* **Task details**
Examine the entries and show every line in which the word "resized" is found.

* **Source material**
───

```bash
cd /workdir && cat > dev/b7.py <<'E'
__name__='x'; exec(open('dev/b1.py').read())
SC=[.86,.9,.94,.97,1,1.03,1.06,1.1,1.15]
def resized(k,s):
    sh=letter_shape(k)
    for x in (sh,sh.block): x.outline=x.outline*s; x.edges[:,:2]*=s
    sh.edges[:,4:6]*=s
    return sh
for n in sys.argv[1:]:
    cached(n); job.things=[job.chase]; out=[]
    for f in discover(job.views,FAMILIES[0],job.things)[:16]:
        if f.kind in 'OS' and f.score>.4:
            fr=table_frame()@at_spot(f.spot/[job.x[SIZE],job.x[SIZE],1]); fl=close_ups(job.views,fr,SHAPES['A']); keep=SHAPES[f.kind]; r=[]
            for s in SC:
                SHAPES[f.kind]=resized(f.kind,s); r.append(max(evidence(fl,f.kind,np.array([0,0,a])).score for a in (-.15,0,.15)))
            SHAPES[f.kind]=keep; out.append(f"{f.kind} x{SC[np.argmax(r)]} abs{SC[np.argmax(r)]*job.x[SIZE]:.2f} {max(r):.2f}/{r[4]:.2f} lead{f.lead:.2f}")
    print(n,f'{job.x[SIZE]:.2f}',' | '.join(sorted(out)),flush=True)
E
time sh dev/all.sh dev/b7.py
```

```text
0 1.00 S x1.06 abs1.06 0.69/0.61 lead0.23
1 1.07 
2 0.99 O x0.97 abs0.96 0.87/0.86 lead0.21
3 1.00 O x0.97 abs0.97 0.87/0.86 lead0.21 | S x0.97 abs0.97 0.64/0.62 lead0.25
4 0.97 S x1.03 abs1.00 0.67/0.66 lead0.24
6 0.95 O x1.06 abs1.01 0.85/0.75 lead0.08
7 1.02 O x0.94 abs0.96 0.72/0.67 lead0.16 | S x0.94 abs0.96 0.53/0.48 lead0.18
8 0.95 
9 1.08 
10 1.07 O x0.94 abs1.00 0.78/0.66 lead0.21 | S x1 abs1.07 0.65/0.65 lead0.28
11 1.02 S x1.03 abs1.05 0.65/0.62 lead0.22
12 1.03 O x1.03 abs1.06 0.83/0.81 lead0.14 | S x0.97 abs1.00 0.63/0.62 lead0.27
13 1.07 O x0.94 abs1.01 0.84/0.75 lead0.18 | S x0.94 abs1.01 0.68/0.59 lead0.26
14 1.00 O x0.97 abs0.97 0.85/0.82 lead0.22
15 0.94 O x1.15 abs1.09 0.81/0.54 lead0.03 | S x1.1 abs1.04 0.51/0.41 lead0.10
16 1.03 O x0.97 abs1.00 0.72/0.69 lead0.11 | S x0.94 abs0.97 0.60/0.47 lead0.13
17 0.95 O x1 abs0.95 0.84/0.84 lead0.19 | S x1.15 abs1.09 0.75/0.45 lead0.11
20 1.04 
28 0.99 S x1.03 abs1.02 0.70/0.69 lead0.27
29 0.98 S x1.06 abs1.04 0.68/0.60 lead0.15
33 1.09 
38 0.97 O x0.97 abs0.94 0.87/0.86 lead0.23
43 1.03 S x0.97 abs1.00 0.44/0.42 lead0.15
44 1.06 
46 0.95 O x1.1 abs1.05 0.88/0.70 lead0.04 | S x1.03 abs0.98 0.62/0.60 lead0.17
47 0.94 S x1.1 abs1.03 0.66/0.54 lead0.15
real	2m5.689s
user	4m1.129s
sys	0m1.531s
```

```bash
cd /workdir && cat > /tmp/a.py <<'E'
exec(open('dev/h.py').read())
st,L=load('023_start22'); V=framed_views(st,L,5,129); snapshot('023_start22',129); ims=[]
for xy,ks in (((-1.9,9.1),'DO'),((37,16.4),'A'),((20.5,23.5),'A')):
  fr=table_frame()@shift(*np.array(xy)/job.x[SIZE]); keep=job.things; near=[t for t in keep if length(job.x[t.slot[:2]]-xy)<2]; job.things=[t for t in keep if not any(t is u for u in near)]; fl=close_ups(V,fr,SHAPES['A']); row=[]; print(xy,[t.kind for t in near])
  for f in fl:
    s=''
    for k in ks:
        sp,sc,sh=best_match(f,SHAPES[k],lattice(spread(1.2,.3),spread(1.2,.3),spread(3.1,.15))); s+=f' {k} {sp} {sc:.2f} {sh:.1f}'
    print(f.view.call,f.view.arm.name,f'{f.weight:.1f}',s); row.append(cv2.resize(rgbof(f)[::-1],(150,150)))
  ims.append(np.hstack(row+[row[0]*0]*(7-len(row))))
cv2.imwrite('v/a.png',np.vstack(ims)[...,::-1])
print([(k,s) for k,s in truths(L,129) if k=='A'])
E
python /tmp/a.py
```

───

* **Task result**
def resized(k,s):
                SHAPES[f.kind]=resized(f.kind,s); r.append(max(evidence(fl,f.kind,np.array([0,0,a])).score for a in (-.15,0,.15)))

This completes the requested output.